I wanted to get back out west and put together a plan with Rebekah (who had similar wishes) on some scratchy sat phone connection, maybe distorted by polar magnetism or some such thing. She flew in to Philly and connected to Portland and then we set out. Wheaton saw the provinces, almost every damn one, the Great Lakes. She came down into more G-D fearing country, ran the line of the Pacific and inland to the western states. My wheels, my salvation, my demise, my ridiculous car-love and growing superstitions. She never criticized my alcoholism, my compulsions, half-baked plans and erratic heartbeat... never put down my passengers, or refused a state of place or mind, only delivered me safe and sound and often confused, but otherwise cheaply traversed by high mpg. Oh bless that damn car.

I can only imagine her breaking heart now on the houseside curb, with her replacement just feet away. A 2003 Toyota Echo named Cubby with power-steering, unheard of to the likes of Wheaton.





Sunday, November 11, 2007


Little surfer little one
Made my heart come all undone
Do you love me, do you surfer girl
Surfer girl my little surfer girl

I have watched you on the shore
Standing by the ocean's roar
Do you love me do you surfer girl
Surfer girl surfer girl

Friday, November 09, 2007

Wandering where the lions are.

This one starts in Oakland on a cool, damp evening. We're hitting flat tennis balls over the net to all stretches of the court. Only five o'clock and the sun's going down behind a thick blanket of clouds over San Francisco. And up in the hills the houselights are watery in a lighter haze of gray. I'm like a dog on my side of the net, the dog that's been waiting for his owner all fucking day long... eager and upset and frantic. I'm running after every ball, running it back to the fence ten armlengths away. There's something inside of me that's trying to get out; I'm trying to wear it down. I smile and sweat awaiting the next ball, as if to wag my tail. I've done this before.

I think this is the night I beat it, but I had to go through me to get there... face to face. And so I picked up a wicked cold, a night soon after four blankets over the bed and I'm shivering delirious and half-awake, at war with some invisible aspect. And in the day my skin burns as I walk down the street and this facetious National song in my head.

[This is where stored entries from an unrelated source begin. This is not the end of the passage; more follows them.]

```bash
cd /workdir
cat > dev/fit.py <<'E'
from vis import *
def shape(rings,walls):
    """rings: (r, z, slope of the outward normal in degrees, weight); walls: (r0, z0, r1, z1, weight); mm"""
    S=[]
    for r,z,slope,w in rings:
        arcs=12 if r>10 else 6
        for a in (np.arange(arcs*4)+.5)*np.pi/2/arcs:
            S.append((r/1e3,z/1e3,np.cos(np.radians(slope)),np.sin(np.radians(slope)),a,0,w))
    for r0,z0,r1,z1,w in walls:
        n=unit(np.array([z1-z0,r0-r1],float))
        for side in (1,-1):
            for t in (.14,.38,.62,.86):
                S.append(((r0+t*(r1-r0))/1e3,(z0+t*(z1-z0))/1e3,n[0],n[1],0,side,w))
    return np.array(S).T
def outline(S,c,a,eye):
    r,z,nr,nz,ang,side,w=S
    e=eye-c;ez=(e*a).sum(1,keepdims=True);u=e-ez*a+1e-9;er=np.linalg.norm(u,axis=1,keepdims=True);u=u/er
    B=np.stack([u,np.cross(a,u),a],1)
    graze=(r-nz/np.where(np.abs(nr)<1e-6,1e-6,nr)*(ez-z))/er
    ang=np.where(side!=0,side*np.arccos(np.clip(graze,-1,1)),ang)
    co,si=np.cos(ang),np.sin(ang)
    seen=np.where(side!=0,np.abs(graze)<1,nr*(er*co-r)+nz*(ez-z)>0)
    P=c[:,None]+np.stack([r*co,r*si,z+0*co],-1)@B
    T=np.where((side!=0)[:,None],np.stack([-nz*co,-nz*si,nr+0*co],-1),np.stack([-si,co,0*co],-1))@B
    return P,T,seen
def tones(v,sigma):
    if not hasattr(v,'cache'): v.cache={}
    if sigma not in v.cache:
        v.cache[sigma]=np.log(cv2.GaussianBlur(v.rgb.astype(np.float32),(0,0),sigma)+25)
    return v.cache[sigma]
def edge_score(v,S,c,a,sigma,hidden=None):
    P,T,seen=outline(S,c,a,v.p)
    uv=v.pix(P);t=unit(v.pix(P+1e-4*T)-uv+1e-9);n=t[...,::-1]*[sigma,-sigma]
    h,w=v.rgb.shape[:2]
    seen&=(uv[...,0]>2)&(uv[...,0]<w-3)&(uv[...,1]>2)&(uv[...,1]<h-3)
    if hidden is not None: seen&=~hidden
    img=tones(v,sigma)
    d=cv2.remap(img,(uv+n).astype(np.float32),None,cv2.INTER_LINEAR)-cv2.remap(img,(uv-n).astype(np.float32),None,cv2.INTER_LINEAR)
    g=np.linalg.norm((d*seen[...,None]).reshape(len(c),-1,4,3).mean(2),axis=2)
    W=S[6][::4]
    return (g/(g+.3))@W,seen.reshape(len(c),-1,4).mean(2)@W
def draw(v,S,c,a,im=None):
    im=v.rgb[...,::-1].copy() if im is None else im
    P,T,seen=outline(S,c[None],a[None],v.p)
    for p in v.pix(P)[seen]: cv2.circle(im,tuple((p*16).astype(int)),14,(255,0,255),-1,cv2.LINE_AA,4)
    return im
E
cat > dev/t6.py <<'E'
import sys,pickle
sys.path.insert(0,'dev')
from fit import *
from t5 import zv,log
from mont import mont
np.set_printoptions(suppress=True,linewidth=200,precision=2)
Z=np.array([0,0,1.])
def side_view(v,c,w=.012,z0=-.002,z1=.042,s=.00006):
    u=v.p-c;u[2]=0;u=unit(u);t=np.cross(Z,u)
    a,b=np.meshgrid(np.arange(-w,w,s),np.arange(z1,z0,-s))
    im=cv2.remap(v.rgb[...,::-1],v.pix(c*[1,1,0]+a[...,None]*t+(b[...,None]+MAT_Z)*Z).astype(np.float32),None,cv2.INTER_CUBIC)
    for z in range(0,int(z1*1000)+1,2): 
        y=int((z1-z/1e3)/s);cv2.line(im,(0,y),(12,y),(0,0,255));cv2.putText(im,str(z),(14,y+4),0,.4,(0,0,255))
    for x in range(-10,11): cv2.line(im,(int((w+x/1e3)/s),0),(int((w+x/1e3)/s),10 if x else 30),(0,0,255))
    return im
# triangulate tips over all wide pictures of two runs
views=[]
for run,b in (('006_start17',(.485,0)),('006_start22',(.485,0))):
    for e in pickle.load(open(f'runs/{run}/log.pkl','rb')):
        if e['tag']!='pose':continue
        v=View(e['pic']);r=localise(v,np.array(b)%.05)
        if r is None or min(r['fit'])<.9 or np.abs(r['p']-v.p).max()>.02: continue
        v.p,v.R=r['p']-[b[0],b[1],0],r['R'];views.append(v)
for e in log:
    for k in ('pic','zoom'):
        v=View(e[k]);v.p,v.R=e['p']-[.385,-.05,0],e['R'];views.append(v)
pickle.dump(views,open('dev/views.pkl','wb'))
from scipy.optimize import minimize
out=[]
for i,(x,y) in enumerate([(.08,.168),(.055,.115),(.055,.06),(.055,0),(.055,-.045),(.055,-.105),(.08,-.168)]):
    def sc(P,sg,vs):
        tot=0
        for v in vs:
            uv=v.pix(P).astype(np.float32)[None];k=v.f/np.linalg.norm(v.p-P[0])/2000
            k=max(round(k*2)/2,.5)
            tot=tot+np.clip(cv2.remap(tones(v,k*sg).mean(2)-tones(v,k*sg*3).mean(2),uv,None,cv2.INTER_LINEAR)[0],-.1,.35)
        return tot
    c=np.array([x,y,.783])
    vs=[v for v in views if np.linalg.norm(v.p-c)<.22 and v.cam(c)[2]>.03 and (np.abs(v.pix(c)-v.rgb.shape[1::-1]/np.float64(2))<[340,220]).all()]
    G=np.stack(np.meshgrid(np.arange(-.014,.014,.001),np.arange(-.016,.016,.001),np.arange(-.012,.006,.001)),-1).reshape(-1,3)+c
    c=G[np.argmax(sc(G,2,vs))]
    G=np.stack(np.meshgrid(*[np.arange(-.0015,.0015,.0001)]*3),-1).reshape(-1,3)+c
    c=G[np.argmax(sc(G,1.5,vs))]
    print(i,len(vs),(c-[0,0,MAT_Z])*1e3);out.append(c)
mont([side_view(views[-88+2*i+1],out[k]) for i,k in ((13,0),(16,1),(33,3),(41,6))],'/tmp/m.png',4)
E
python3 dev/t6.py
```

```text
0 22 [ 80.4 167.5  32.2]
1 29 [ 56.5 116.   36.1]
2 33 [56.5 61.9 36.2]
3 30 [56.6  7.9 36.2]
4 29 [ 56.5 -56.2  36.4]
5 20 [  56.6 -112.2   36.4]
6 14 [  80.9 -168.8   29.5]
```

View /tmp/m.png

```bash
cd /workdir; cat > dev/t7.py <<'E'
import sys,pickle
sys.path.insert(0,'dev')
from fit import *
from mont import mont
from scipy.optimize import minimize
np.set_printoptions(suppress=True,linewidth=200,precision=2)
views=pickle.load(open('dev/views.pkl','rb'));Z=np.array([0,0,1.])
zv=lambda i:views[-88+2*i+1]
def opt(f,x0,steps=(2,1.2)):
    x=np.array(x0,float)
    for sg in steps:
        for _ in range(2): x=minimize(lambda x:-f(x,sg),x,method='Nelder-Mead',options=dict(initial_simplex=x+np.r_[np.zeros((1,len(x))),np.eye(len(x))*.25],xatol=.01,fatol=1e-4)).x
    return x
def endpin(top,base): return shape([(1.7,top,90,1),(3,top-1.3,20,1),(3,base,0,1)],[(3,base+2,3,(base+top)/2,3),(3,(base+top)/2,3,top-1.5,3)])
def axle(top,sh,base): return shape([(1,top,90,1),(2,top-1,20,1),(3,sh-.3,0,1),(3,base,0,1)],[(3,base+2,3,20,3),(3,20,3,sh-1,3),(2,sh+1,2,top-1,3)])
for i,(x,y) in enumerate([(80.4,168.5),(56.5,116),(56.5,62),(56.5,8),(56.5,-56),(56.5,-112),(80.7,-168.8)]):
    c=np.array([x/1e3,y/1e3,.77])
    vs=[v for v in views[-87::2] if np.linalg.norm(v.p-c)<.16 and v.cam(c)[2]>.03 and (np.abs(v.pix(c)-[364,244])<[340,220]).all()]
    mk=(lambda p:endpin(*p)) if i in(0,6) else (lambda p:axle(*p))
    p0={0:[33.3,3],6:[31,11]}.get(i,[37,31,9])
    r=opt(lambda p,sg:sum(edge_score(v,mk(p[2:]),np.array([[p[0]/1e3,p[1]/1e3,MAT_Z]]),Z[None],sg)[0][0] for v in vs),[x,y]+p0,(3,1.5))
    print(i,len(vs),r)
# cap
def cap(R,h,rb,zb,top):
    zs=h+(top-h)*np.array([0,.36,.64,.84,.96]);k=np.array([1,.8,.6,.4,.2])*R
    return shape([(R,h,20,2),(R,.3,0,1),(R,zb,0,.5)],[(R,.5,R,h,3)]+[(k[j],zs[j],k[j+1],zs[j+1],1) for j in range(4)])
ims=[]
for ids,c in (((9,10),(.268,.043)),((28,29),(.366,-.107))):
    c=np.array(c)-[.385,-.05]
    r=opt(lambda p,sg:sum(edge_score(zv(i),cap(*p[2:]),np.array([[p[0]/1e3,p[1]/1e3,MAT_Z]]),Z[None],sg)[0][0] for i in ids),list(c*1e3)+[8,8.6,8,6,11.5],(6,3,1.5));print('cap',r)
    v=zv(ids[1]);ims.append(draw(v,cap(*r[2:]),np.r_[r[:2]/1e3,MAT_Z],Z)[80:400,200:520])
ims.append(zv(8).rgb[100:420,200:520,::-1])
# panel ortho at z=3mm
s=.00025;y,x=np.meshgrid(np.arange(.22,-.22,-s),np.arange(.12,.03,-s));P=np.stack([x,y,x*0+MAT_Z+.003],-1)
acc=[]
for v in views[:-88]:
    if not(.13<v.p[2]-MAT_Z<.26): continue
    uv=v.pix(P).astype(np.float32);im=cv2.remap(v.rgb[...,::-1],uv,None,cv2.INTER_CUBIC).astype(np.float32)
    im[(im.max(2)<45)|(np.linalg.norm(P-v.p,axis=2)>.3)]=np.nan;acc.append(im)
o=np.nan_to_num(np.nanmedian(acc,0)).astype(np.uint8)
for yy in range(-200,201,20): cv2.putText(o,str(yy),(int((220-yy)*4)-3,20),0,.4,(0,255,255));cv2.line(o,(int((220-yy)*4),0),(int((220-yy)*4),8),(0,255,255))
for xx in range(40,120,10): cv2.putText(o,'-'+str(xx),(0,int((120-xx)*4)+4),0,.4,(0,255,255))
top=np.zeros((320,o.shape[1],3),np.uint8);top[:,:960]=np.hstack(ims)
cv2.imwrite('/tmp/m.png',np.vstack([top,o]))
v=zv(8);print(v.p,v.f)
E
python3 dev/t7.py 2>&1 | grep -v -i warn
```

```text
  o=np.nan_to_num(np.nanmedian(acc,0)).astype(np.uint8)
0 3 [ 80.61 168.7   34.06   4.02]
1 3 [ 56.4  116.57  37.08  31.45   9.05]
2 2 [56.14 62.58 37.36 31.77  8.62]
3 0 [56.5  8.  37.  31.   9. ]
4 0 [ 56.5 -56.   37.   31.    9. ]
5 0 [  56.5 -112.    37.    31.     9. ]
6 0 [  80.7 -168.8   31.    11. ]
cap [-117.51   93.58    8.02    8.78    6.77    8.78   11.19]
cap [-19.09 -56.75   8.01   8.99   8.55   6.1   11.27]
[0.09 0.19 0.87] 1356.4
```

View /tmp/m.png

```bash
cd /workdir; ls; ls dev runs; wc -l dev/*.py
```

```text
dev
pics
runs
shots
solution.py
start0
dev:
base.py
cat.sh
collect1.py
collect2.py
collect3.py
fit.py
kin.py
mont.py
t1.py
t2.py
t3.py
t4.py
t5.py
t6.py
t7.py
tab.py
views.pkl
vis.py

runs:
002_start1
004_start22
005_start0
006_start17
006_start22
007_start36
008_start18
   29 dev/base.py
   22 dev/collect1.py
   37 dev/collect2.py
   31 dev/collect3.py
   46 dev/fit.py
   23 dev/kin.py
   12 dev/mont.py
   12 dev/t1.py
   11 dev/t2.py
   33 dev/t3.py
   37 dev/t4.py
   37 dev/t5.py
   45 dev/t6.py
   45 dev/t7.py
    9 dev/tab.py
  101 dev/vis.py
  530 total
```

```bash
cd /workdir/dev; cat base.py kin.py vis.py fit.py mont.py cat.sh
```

I'm put together beautifully
Big wet bottle in my fist, big wet rose in my teeth
I'm a perfect piece of ass
Like every Californian
So tall I take over the street, with highbeams shining on my back
A wingspan unbelievable
I'm a festival, I'm a parade
And all the wine is all for me


We had some happy obligations south of the city, I mean south like Mexico. Way down in the bottom of the American boot, the legging or whatever it is. The ash settling on Orange and Bernadino; some mansion policies cashed in Riverside, Los Angeles. The drive down this way unimaginative, God's cutouts of earth and vegetation the color of cardboard. I imagined the smog caught in valleys encouraging to the imagination, like the voids of whites and grays in a japanese silk painting, or multiple endings of a choose-your-own-adventure novel. But I was too cynical to imagine anything more than the already true dust and wasteland and stripmall lying beyond. I drank tea and listened to Dylan's Time Out of Mind, that nicotine voice somehow sweet. My baby took a nap and I passed a lot of cars.

Four-hundred and fifty miles into the six-lane freeway network of SoCal, weaving between fine driving machines recently rolled off the lot. Cathleen's sister had dinner waiting for us in her cozy apartment, a strange mix on the stereo and a couple dewey bottles of beer on the table. I dreamt of shallow darkness and street vendors. I saw dust-laden soldiers thick with gear tramping through Nasiriyah and Baghdad. Something didn't feel right, there was something unsaid in my life... an inability to do anything but feel or not feel the atrocities beyond the bubble. Somehow not in conflict with the love abundant in my life, but nonetheless real. The sleep of NyQuil and safe harbor.